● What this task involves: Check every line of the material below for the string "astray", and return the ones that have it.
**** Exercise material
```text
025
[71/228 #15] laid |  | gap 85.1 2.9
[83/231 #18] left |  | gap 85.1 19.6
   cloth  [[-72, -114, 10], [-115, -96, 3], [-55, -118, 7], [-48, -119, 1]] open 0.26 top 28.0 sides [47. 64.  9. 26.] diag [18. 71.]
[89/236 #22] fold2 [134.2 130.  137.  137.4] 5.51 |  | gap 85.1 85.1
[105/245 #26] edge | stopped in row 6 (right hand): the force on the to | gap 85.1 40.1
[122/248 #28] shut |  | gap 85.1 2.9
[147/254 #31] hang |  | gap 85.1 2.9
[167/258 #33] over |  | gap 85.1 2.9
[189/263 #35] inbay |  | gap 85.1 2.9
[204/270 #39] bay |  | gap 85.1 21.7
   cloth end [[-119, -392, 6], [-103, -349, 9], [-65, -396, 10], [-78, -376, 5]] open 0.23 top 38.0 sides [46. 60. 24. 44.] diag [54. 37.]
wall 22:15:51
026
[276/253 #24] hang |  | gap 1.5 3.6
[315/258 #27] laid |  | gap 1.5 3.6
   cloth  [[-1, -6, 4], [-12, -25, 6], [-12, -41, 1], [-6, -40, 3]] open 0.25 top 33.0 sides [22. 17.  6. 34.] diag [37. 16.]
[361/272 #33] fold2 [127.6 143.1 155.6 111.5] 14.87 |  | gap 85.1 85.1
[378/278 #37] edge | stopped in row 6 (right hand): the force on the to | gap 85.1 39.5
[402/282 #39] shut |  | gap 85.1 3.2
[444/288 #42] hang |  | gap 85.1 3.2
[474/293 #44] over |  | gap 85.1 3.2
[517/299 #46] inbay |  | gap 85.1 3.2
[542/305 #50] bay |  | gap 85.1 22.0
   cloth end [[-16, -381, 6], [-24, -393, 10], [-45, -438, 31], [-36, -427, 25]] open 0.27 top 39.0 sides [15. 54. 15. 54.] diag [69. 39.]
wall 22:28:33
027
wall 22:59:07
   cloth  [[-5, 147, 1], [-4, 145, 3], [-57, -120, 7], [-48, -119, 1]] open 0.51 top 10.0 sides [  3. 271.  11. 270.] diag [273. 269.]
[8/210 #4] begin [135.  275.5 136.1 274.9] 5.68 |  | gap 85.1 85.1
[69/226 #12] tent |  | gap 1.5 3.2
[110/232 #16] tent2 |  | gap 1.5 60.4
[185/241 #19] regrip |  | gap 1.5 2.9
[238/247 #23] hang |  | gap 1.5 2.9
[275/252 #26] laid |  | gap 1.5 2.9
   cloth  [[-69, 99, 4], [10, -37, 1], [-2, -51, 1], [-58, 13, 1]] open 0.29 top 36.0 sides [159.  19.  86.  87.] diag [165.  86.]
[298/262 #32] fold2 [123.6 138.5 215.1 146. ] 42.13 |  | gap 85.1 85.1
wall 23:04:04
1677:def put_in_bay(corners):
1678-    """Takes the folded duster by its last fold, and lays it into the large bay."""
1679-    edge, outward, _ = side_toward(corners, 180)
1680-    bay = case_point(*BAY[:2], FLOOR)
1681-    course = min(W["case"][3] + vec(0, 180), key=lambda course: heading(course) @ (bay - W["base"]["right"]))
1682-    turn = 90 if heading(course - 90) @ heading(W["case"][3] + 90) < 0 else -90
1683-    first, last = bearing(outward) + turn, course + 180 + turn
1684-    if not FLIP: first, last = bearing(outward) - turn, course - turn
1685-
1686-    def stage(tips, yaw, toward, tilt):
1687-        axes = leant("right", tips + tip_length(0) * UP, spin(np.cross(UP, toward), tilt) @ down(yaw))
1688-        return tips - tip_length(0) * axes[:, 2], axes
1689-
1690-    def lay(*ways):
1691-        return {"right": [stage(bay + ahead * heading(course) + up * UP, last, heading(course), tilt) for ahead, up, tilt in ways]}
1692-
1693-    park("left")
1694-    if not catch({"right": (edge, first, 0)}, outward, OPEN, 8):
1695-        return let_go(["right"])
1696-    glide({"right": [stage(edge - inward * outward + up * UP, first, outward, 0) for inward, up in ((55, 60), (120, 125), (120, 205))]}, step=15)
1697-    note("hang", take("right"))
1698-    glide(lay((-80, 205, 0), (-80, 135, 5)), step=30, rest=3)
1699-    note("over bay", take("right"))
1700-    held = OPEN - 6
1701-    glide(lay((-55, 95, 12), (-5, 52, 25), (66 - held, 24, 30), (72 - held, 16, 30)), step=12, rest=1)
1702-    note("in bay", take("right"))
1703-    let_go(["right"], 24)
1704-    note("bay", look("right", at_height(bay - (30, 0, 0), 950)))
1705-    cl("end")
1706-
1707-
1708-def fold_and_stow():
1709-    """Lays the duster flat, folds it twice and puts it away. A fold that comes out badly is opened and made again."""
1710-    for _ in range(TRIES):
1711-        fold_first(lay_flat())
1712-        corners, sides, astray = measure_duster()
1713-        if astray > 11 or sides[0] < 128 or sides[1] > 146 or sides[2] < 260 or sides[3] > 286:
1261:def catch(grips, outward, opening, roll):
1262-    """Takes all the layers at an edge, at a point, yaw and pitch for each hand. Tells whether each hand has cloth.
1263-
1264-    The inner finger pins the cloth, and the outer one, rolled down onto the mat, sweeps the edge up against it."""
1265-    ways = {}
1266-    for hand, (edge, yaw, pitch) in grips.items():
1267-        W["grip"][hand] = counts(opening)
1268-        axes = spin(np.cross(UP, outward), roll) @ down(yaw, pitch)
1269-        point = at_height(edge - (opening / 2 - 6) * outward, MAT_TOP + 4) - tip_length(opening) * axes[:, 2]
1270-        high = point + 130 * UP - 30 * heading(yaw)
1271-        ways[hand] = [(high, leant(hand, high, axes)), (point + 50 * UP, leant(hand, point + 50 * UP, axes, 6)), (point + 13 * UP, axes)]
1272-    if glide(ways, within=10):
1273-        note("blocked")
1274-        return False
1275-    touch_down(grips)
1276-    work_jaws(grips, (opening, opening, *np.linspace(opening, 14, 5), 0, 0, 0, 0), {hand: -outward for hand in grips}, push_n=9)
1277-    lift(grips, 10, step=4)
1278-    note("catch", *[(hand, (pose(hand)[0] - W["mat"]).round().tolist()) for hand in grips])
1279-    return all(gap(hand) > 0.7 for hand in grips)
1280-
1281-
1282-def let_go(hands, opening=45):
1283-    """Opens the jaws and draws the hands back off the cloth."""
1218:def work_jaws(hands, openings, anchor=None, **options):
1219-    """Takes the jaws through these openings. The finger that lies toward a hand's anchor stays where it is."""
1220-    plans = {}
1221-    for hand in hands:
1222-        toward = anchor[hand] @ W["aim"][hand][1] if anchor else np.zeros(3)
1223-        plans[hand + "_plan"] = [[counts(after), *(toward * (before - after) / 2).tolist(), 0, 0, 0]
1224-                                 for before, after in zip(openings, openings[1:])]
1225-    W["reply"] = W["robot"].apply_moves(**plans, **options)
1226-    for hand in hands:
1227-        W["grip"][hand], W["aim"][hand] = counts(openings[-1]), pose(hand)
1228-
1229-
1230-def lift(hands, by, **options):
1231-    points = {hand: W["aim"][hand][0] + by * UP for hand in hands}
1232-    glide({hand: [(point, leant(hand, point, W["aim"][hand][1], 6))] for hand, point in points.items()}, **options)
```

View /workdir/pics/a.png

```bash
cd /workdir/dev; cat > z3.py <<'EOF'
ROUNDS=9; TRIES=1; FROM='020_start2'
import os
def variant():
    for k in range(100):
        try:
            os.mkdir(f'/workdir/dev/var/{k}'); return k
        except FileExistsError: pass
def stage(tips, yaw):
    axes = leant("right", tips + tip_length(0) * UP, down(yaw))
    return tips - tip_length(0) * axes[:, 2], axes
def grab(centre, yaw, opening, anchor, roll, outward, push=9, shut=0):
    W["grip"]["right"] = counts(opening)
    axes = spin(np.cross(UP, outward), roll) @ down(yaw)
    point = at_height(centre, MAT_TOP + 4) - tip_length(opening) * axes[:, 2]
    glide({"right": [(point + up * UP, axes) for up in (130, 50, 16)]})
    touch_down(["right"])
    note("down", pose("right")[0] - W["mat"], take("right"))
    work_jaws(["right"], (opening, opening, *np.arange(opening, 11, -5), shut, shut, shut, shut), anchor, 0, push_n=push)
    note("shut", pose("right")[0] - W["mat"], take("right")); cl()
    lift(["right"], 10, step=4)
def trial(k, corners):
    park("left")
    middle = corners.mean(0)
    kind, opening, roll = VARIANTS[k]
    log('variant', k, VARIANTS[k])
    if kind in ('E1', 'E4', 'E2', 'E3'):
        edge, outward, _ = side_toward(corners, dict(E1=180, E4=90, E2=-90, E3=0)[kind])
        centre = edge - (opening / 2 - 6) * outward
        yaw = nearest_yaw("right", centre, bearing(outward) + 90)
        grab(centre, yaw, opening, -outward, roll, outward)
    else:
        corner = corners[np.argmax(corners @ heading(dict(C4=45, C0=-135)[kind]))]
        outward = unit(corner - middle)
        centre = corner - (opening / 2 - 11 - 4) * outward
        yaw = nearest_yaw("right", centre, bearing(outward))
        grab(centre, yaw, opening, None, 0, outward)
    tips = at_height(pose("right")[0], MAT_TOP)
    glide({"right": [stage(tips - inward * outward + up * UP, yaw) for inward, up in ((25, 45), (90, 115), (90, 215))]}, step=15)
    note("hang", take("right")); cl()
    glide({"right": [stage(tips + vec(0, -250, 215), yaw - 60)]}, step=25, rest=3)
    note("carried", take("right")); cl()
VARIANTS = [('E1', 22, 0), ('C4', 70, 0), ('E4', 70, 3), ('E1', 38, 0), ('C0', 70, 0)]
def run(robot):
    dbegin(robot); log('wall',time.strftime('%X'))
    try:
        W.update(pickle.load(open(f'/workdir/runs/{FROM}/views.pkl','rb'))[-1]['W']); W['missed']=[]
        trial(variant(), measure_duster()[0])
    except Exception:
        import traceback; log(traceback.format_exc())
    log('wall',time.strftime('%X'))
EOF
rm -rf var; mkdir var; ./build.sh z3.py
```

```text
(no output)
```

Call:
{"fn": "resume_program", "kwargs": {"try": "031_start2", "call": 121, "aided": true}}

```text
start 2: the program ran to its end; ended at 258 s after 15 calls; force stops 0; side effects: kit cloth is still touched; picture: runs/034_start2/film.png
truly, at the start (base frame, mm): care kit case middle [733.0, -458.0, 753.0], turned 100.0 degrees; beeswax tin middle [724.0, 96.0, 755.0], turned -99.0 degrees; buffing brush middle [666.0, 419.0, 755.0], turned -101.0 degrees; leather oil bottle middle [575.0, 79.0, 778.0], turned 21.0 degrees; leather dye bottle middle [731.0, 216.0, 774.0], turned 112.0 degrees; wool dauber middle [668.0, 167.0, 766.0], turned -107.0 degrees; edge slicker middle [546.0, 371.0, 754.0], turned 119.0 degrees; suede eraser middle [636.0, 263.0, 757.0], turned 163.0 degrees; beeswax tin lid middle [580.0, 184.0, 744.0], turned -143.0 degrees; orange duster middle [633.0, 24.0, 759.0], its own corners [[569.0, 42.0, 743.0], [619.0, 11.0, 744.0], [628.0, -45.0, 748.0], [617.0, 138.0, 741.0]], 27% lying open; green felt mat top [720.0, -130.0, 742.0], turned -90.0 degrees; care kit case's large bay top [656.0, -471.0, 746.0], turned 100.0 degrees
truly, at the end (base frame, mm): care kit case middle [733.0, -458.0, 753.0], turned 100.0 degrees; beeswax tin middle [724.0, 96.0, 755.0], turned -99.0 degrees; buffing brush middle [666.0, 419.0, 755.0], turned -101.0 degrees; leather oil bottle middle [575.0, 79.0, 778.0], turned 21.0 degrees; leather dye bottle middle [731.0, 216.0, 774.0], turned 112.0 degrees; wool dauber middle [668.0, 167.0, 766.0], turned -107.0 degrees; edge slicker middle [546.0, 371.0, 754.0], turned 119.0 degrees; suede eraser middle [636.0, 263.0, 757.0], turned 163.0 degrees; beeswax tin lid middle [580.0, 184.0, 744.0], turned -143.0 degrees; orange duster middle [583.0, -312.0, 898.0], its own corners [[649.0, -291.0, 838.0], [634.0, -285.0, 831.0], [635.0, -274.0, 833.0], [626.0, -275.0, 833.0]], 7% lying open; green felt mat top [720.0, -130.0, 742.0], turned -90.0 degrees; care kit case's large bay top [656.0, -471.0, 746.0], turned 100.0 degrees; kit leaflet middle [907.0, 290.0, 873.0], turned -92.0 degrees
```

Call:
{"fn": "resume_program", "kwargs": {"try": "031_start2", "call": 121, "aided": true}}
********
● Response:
1712-        corners, sides, astray = measure_duster()
1713-        if astray > 11 or sides[0] < 128 or sides[1] > 146 or sides[2] < 260 or sides[3] > 286:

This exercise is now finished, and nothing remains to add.